Stanford University

News Service


NEWS RELEASE

7/9/01

Anna Koster, public relations officer, Cantor Center for Visual Arts: (650) 725-4657, akoster@stanford.edu

John Sanford, writer, News Service: (650) 736-2151, jsanford@stanford

'Corot to Picasso' shows development of modern European art

The 58 paintings and sculptures that go on view Wednesday, July 11, at the Cantor Center for Visual Arts comprise an all-star show of European masters.

Degas, Cézanne, Corot, Manet, Monet, Picasso, Renoir, Rodin, Seurat, Mondrian, Kandinsky -- these are just a few of the artists whose works are featured in "Corot to Picasso: European Masterworks from the Smith College Museum of Art," which will remain at the Cantor Center through Sept. 23.

The exhibition is free and open to the public. Cantor Center docents provide free public tours of the exhibition at 12:15 p.m. Thursdays and 2 p.m. Sundays. Tours do not require a reservation for groups of 10 or fewer. To request tours for larger groups, call (650) 723-3469. The center is open from 11 a.m. to 5 p.m. Wednesday through Sunday and from 11 a.m. to 8 p.m. Thursday. For more information, call (650) 723-4177.

Organized by the Smith museum from its vast collection of modern works, "Corot to Picasso" will travel to other U.S. museums through 2001 and most of 2002. Stanford is the exhibition's only California stop (made possible by a grant from Deutsche Bank and Deutsche Banc Alex. Brown).

Linda Muehlig, associate curator of the Smith College Museum of Art, will give a free, public lecture on the exhibition at 12:15 p.m. July 11 in the Cantor Center's auditorium.

Smith's extensive collection of early to late modern art from Europe and the United States stems largely from a "concentration plan" devised by the museum's first director, Alfred Vance Churchill, who decided to focus collection efforts on a topic -- the development of modern art -- rather than a particular nation or a school of art. "Corot to Picasso" traces the development of modern European art from the French Revolution through the early 20th century.

"The hook here is that we seldom have a chance to see this kind of survey of modern art at the Cantor Center," said Patience Young, curator for education at the center.

Bernard Barryte, chief curator at the center, agreed.

"This is a way to augment our own collection by bringing in some key and very representative works of both the dominant and innovative styles of the 19th through early 20th centuries," Barryte said. "For example, we don't have a single Expressionist painting, and there's a superlative one in the show."

And yet Smith's modern-art collection also is noteworthy because, for the most part, it does not include the best-known works by these modern European masters. In addition, the collection includes many of their unfinished works, which serve as excellent tools for studying the creative process, Young said.-

"It's a very different way of looking and studying art than delving into textbook examples," she added.
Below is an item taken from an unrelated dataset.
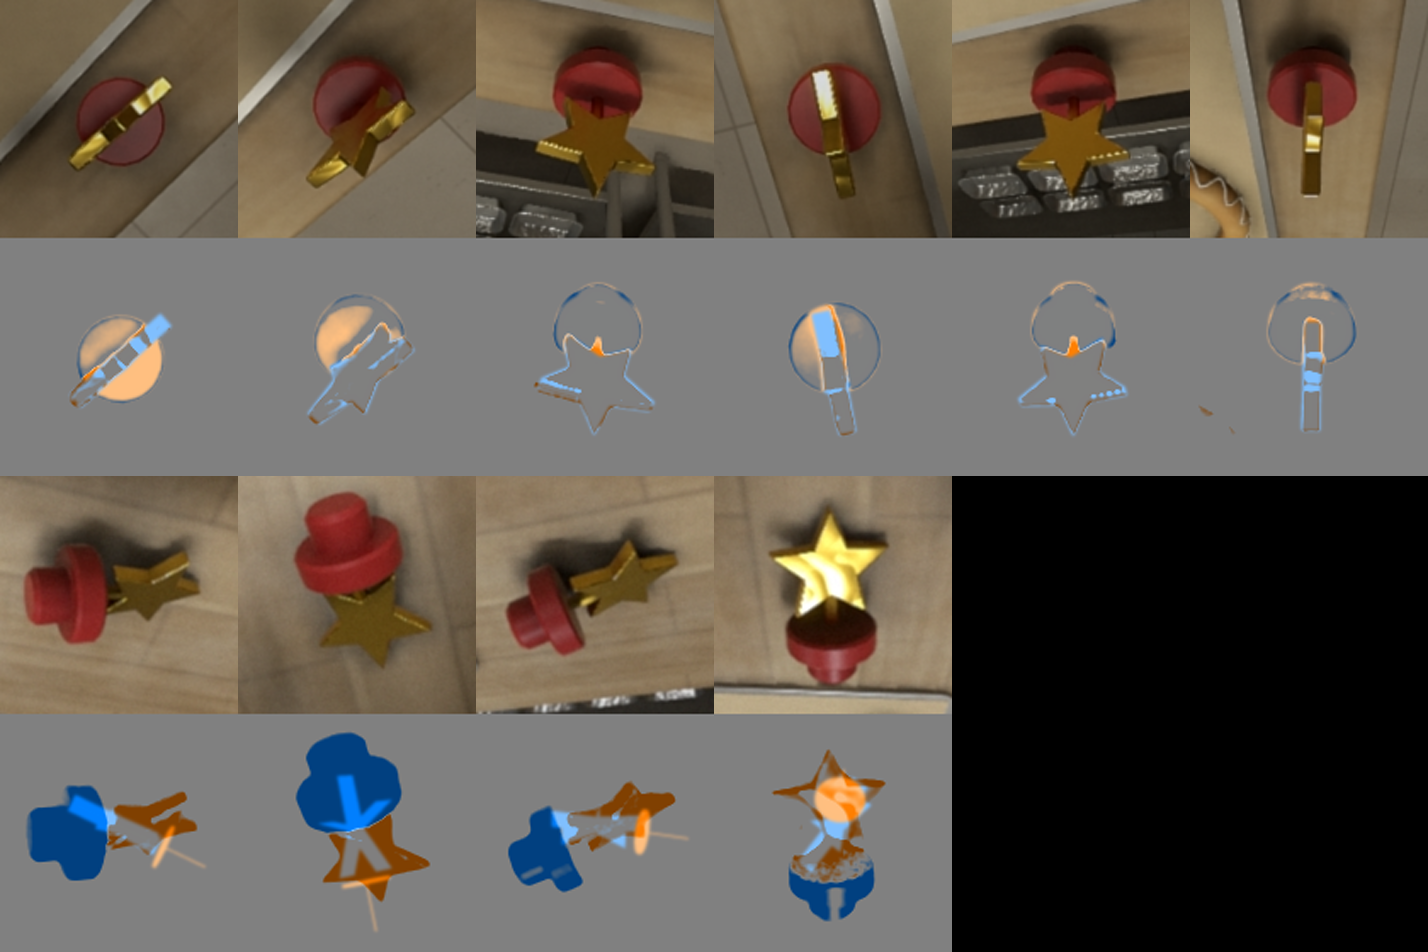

Several unfinished paintings are included in this exhibition. The Preparation of the Dead Girl (circa 1850-55), an unfinished canvas by the realist Gustave Courbet, entered the museum's collection with a different title -- The Preparation of the Bride. Originally, Courbet painted the central figure nude with her head slumped forward. The other women in the room were preparing for a wake, not a wedding, but evidently someone wanted to conceal the cadaverous subject of the work, possibly in an effort to fetch a higher price for it.

Among the other gems on view are a study by Georges Seurat for A Sunday on the Island of La Grande Jatte; oil paintings by Claude Monet, including two landscapes and a view of the Rouen Cathedral; and three works by Pablo Picasso -- a "blue period" selection, a classical nude and a Cubist painting.

The exhibition is particularly rich in Impressionist and Post-Impressionist works, including canvases by Edouard Manet, Pierre Renoir, Henri Fantin-Latour, Berthe Morisot, Paul Cézanne, Odilon Redon and Paul Gauguin.

The 19th-century Barbizon School of landscape painters is represented in the exhibition with works by Jean François Millet, Théodore Rousseau, Diaz de la Peña and Camille Corot.

Canvases by Anne-Louis Girodet-Trioson and Jean-Auguste-Dominique Ingres demonstrate a Neoclassical emphasis on structure and symmetry. Meanwhile, a painting by Théodore Chasseriau and another attributed to that master of exoticism, Eugène Delacroix, demonstrate the lively color and energy of the Romantic Movement.

Other 19th-century works include sculptures by Constantin Meunier, Jean-Baptiste Carpeaux and Albert-Ernest Carrier-Belleuse.

Moving into the 20th century, Picasso's Table, Guitar, and Bottle (La Table) (1919-20) and the Dodo and Her Brother (1908-20), by the German Expressionist Ernst Ludwig Kirchner, are just two of the show's examples of the innovative and influential work done in the early 1900s.